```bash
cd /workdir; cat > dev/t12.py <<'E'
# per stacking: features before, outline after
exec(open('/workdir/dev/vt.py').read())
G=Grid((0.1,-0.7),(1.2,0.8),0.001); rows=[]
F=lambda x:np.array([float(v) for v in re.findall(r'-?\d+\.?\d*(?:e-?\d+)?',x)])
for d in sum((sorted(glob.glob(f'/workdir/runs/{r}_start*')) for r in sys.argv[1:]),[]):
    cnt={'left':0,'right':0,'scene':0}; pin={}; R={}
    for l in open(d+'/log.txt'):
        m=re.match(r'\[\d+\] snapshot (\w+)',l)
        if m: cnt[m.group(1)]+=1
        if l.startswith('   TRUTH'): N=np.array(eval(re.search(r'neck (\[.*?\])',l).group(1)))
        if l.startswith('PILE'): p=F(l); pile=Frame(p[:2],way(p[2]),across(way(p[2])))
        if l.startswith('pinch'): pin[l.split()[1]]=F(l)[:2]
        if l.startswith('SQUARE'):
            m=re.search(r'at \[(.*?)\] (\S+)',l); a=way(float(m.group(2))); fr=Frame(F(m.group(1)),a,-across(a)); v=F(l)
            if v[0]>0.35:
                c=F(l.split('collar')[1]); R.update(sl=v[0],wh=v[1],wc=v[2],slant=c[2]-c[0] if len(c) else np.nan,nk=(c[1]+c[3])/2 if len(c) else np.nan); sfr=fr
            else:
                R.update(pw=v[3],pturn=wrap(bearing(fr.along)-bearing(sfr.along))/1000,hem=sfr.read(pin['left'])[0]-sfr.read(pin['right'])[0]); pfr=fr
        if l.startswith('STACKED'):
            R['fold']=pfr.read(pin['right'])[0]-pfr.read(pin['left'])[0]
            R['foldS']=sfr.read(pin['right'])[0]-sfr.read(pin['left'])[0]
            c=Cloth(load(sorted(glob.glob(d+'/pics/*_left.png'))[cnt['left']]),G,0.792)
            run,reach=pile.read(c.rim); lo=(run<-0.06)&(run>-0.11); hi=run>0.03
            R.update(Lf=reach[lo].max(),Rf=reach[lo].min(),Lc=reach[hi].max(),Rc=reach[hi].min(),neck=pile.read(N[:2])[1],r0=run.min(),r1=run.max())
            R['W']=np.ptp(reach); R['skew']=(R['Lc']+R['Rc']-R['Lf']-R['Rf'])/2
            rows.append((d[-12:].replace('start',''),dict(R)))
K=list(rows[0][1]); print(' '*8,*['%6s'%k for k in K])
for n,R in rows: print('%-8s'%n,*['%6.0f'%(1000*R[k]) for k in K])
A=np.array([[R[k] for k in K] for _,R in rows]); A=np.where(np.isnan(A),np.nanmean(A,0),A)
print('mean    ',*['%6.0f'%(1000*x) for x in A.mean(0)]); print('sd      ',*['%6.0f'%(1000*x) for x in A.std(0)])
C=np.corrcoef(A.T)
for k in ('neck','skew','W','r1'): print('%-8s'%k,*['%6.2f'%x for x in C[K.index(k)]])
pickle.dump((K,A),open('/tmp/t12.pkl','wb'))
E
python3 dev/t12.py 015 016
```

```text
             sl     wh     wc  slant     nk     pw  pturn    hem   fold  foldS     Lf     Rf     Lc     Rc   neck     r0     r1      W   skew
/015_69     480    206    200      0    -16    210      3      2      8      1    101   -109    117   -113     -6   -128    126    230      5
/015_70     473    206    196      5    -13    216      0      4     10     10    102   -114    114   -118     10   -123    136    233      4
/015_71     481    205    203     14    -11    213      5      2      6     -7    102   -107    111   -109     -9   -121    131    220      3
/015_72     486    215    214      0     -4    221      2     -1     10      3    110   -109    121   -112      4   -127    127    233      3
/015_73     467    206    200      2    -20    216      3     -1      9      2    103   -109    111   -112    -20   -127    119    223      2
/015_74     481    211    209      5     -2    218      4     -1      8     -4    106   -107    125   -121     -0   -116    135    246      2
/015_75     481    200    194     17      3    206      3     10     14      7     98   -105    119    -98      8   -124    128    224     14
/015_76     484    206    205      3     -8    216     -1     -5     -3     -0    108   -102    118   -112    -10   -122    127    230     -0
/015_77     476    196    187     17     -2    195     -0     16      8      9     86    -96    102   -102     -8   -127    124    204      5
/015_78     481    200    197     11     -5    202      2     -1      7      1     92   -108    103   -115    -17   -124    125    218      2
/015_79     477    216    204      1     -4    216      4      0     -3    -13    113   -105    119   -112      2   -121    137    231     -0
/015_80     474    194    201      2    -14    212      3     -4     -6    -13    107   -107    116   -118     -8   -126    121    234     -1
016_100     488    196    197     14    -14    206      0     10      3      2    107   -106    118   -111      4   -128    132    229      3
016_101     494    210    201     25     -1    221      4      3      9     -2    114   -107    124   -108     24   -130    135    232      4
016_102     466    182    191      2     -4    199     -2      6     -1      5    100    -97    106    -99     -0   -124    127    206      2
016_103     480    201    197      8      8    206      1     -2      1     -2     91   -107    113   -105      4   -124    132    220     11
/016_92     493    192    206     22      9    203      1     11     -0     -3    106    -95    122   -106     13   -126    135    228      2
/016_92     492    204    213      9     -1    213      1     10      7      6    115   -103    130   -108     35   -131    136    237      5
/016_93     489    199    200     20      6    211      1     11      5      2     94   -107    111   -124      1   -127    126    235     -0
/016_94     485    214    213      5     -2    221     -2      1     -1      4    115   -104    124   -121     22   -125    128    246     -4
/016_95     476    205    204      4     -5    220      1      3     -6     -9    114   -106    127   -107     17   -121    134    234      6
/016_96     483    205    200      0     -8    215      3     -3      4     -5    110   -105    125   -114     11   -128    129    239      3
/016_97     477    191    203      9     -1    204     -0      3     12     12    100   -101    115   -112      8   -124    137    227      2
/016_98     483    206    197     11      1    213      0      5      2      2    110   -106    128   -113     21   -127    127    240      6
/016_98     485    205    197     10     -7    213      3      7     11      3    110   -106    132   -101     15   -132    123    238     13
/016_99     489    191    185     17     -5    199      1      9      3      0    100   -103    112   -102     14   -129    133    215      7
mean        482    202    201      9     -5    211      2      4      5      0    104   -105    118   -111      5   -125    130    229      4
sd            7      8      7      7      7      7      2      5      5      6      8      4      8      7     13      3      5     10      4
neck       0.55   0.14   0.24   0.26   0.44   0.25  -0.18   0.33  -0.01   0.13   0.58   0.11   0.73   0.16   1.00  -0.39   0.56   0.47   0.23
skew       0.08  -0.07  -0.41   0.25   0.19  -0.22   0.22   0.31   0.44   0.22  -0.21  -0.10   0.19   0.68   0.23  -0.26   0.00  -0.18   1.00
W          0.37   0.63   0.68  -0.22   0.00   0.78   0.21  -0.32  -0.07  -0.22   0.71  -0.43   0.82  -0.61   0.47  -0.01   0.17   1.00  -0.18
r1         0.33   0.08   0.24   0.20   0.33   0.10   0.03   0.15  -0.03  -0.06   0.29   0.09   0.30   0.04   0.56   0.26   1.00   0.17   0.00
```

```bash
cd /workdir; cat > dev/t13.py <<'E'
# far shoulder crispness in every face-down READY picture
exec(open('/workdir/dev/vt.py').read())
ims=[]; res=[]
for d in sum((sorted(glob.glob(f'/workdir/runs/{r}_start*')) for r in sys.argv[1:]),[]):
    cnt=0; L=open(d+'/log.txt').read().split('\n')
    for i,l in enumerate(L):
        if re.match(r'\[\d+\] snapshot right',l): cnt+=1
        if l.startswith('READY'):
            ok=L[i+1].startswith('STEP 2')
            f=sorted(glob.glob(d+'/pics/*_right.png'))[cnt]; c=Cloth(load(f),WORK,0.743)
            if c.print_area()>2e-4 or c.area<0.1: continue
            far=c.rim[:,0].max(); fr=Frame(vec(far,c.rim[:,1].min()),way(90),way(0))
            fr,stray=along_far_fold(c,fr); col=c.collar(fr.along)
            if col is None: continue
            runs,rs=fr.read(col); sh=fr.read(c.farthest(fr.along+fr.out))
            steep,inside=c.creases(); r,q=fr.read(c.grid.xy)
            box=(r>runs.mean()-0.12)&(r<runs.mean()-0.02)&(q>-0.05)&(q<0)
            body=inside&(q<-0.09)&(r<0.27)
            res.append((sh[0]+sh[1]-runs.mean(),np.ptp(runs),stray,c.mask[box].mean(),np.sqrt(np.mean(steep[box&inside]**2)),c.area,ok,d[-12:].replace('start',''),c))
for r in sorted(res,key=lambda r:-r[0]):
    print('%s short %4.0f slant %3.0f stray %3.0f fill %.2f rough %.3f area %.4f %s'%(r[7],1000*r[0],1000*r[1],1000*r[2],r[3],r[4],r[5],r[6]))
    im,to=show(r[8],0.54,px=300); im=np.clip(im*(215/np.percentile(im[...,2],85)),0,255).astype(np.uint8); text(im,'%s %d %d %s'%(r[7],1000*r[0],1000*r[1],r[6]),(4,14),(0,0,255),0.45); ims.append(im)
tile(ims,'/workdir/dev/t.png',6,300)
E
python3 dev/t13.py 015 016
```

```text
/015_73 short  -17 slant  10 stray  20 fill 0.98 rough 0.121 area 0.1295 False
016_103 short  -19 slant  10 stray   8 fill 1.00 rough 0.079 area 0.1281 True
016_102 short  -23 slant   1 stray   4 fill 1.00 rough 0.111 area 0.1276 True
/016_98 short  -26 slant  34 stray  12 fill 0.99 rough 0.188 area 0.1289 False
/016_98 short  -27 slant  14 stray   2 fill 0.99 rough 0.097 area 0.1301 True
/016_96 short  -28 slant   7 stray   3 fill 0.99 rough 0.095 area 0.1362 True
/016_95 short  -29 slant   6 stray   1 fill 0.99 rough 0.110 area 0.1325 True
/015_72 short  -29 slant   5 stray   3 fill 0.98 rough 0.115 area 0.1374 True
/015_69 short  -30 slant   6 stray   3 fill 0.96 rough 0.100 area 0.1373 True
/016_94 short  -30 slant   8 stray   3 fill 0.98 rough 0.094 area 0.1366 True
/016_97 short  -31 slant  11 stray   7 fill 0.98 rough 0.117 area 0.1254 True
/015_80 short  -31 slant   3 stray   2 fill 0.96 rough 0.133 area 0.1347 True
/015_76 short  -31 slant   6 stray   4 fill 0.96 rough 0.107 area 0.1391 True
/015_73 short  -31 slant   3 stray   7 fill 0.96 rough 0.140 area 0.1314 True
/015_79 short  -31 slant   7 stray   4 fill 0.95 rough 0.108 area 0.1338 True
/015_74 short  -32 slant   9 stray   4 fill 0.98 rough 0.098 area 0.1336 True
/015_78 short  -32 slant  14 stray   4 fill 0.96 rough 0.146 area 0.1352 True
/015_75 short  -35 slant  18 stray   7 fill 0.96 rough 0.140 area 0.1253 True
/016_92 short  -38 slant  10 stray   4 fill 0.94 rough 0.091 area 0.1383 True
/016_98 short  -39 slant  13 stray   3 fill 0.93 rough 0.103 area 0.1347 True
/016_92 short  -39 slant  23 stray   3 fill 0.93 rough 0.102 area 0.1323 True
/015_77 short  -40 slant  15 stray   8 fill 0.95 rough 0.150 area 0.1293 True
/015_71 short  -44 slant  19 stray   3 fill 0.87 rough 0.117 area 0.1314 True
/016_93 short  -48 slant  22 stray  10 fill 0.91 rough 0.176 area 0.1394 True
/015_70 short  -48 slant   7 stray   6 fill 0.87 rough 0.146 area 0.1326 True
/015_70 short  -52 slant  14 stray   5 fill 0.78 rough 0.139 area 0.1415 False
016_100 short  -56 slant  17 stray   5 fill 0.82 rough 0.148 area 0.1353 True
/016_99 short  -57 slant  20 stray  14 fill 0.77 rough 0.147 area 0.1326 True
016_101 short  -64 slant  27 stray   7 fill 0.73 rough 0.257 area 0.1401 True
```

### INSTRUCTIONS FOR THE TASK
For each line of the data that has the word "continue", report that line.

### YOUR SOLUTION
            if c.print_area()>2e-4 or c.area<0.1: continue
            if col is None: continue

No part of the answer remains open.